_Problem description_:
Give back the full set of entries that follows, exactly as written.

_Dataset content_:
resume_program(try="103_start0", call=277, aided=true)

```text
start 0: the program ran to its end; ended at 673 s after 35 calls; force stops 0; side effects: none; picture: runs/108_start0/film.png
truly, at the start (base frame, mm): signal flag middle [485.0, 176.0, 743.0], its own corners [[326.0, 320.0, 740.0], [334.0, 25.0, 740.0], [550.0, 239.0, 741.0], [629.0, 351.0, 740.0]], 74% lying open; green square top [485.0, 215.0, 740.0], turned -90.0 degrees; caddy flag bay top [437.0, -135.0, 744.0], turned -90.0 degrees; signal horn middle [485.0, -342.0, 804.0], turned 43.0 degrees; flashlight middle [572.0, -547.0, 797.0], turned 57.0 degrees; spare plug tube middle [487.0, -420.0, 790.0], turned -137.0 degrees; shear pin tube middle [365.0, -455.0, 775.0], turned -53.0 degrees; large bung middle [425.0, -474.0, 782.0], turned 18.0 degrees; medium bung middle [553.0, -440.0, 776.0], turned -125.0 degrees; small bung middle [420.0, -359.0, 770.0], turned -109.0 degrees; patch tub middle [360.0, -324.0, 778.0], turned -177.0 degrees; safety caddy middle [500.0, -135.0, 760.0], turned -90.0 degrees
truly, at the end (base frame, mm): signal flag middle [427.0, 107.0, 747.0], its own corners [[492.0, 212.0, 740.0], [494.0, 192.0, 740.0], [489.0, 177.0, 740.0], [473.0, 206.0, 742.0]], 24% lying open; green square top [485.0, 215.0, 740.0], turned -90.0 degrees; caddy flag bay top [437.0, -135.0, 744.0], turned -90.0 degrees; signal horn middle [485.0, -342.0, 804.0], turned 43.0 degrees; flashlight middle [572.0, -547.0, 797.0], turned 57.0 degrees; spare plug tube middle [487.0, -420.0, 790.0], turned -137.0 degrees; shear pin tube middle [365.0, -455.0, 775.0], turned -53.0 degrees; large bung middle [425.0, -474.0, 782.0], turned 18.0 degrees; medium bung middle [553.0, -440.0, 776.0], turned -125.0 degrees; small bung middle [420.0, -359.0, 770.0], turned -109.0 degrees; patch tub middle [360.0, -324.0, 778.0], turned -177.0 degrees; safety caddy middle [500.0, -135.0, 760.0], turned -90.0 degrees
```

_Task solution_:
resume_program(try="103_start0", call=277, aided=true)

```text
start 0: the program ran to its end; ended at 673 s after 35 calls; force stops 0; side effects: none; picture: runs/108_start0/film.png
truly, at the start (base frame, mm): signal flag middle [485.0, 176.0, 743.0], its own corners [[326.0, 320.0, 740.0], [334.0, 25.0, 740.0], [550.0, 239.0, 741.0], [629.0, 351.0, 740.0]], 74% lying open; green square top [485.0, 215.0, 740.0], turned -90.0 degrees; caddy flag bay top [437.0, -135.0, 744.0], turned -90.0 degrees; signal horn middle [485.0, -342.0, 804.0], turned 43.0 degrees; flashlight middle [572.0, -547.0, 797.0], turned 57.0 degrees; spare plug tube middle [487.0, -420.0, 790.0], turned -137.0 degrees; shear pin tube middle [365.0, -455.0, 775.0], turned -53.0 degrees; large bung middle [425.0, -474.0, 782.0], turned 18.0 degrees; medium bung middle [553.0, -440.0, 776.0], turned -125.0 degrees; small bung middle [420.0, -359.0, 770.0], turned -109.0 degrees; patch tub middle [360.0, -324.0, 778.0], turned -177.0 degrees; safety caddy middle [500.0, -135.0, 760.0], turned -90.0 degrees
truly, at the end (base frame, mm): signal flag middle [427.0, 107.0, 747.0], its own corners [[492.0, 212.0, 740.0], [494.0, 192.0, 740.0], [489.0, 177.0, 740.0], [473.0, 206.0, 742.0]], 24% lying open; green square top [485.0, 215.0, 740.0], turned -90.0 degrees; caddy flag bay top [437.0, -135.0, 744.0], turned -90.0 degrees; signal horn middle [485.0, -342.0, 804.0], turned 43.0 degrees; flashlight middle [572.0, -547.0, 797.0], turned 57.0 degrees; spare plug tube middle [487.0, -420.0, 790.0], turned -137.0 degrees; shear pin tube middle [365.0, -455.0, 775.0], turned -53.0 degrees; large bung middle [425.0, -474.0, 782.0], turned 18.0 degrees; medium bung middle [553.0, -440.0, 776.0], turned -125.0 degrees; small bung middle [420.0, -359.0, 770.0], turned -109.0 degrees; patch tub middle [360.0, -324.0, 778.0], turned -177.0 degrees; safety caddy middle [500.0, -135.0, 760.0], turned -90.0 degrees
```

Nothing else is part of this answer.